When it comes to the restoration, conservation, and re-creation of early western vehicles, Doug Hansen and his team of craftsmen in Letcher, South Dakota are among those often mentioned.  I’ve had the privilege of visiting Doug’s place several times and am always impressed with the diversity of vehicles on site and the quality he turns out.  If you enjoy the heritage of the early American West, Hansen Wheel & Wagon Shop gets you up close and personal with some of the most legendary surviving wheels from that era.
In keeping with a series of interviews we’ve been doing for our Wheels That Won The West® Archives, we asked Doug to share some thoughts on his company and the vehicles they work with. 
Can you give us an overview of the primary work you do at Hansen Wheel & Wagon Shop?

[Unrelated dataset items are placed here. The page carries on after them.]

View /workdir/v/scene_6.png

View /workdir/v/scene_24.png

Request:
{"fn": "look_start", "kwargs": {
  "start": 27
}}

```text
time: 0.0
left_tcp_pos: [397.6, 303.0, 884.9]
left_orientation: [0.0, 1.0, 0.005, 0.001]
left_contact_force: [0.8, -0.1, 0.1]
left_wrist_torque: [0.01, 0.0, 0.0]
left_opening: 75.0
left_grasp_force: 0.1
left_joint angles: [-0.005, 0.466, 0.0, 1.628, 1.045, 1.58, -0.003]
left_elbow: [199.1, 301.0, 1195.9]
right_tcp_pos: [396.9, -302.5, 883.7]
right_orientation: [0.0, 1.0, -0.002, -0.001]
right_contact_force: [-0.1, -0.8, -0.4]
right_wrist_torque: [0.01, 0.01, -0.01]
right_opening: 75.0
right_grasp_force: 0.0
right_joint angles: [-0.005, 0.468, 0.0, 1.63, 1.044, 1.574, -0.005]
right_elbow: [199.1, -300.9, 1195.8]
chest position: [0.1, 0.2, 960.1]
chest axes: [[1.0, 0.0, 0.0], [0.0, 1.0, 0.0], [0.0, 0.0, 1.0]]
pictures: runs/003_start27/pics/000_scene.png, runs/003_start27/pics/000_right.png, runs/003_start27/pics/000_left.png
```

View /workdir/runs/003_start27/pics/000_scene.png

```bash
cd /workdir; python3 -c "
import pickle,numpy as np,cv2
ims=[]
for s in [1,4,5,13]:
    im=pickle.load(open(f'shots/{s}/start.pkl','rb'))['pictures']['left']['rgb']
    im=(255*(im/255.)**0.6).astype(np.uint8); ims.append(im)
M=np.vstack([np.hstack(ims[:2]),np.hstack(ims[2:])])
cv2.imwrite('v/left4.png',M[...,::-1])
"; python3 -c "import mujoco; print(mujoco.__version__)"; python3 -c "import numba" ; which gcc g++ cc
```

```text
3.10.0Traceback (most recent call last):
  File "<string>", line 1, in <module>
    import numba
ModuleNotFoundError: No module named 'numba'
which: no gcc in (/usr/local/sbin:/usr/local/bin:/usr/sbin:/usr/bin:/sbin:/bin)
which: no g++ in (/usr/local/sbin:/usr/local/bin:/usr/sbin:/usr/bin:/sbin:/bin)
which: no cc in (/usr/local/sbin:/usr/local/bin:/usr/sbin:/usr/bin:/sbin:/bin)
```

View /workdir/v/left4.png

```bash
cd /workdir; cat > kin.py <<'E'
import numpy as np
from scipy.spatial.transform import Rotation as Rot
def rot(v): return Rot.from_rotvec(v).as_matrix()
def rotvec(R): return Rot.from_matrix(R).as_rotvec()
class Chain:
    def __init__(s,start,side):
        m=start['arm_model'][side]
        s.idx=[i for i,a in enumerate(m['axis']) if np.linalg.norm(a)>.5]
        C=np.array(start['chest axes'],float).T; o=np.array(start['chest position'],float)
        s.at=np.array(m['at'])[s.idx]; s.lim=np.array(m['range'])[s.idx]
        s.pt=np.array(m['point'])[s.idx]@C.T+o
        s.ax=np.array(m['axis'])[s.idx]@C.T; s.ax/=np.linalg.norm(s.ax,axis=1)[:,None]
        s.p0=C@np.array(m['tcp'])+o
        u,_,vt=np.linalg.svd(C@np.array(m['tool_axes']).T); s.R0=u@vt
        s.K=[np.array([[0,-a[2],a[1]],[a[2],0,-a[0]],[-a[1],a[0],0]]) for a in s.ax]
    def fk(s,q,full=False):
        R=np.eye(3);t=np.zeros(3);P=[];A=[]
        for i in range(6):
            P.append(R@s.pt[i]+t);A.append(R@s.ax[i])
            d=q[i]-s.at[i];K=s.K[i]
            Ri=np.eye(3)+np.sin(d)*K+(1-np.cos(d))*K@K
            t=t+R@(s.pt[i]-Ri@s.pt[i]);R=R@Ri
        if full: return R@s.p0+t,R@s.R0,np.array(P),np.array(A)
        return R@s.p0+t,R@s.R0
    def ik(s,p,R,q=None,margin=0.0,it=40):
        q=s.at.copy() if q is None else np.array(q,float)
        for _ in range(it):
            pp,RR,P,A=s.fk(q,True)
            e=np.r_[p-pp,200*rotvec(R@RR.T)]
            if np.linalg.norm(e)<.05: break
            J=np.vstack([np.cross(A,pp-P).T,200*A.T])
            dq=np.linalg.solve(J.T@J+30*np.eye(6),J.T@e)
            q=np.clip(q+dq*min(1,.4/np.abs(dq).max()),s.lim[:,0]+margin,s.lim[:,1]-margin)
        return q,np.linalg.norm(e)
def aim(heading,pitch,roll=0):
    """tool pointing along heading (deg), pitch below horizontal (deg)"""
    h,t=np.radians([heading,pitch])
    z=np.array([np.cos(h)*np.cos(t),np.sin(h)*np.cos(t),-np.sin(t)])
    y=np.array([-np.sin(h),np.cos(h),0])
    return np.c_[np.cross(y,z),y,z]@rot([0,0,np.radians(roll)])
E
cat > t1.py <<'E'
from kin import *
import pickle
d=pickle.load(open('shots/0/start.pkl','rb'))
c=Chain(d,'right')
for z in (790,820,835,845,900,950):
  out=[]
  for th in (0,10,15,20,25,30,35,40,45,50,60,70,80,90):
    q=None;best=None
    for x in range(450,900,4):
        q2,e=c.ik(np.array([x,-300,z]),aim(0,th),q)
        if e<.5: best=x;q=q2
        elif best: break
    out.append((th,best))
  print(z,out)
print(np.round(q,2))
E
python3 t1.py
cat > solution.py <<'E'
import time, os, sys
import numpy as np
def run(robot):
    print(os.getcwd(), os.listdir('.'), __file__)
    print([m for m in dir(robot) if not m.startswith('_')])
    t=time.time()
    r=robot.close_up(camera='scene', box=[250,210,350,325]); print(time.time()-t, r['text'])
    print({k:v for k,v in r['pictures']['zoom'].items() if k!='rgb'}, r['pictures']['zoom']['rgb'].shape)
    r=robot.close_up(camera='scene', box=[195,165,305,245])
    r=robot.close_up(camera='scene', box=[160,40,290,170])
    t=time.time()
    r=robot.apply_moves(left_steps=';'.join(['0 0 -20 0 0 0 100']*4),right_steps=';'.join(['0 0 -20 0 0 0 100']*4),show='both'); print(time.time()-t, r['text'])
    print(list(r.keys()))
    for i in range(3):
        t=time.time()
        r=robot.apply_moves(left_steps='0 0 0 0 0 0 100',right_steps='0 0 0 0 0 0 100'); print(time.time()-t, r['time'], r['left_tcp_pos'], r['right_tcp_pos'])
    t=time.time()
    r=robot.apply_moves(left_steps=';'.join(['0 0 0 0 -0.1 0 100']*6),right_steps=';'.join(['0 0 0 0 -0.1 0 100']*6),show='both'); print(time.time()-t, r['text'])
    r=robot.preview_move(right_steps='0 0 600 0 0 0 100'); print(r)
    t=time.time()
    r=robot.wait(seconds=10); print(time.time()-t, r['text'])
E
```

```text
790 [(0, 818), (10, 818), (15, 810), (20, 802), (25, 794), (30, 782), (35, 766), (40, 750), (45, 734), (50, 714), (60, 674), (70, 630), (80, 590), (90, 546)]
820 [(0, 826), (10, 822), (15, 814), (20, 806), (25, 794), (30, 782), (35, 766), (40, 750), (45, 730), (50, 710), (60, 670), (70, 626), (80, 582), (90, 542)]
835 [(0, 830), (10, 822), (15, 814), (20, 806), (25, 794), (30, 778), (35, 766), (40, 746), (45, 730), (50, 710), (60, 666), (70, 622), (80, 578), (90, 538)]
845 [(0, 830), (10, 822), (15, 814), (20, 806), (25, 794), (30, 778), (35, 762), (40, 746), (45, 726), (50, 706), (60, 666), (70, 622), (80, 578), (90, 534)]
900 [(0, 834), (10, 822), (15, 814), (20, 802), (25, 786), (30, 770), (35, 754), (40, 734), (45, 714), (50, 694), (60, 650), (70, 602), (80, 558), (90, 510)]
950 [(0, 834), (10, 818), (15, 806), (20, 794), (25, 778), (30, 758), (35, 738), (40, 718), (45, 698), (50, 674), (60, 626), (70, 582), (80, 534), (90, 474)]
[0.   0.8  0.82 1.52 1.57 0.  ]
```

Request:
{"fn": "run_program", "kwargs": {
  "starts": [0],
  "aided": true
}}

“We specialize in heavy & western horse-drawn vehicles, and focus on historic replication of these vehicles, along with authentic restoration and conservation work. We also offer wheel repair, as we can build or restore nearly any kind of wooden-spoke wheel. Another key component of our business is the retail side, supplying wagon components, and wheels etc. to enthusiasts around the world.” 

Doug and Holly Hansen of Hansen Wheel & Wagon Shop

It’s always interesting to learn how folks got started in any business.  What’s the background to your story?   
“Hansen Wheel & Wagon Shop started as a hobby, which grew into a passion, and eventually a full-fledged business. My family was a key element in offering me fertile ground to grow my passion. I gained a lot of my interest in horses and buggies from my mother (a saddle maker), and grandfather (farmer, blacksmith).  My father was helpful as well by providing me access to his work shop & skills. My mother had collected several buggies which she had purchased at auctions & called on me to help with the restoration. My grandfather had worked in his uncle's blacksmith shop and had some great pointers on the art of the wheelwright and blacksmithing. He also was quite a hand with mules and horses and introduced me to driving as well. This proved very helpful in allowing me to fully understand all aspects of the trade. 
Eventually word of mouth spread and, as I continued my research, I became increasingly busy restoring neighbors' and acquaintances' horse-drawn vehicles. I saw this as a way to make a full-time career out of my growing interest in and passion for preserving history through these horse-drawn vehicles. Thus, Hansen Wheel & Wagon Shop was started in 1978 in an old Depot building I moved to our location on the west bluffs of the James River just north of Mitchell, South Dakota.  My wife Holly and I have grown our business over the years as we built chuck wagons, hitch wagons, stagecoaches, and restored vehicles of all varieties. I’m often asked how I was trained in the field and my best answer to this is; I was driven by an unquenchable thirst for knowledge. Pursuing understanding, I embarked on a self-taught journey, with very limited written resources, searching out tidbits of information along the way. But in reality I studied under the old masters of the trade, not literally in person, but by example: as I have studied, dissected and analyzed their work for over 35 years.”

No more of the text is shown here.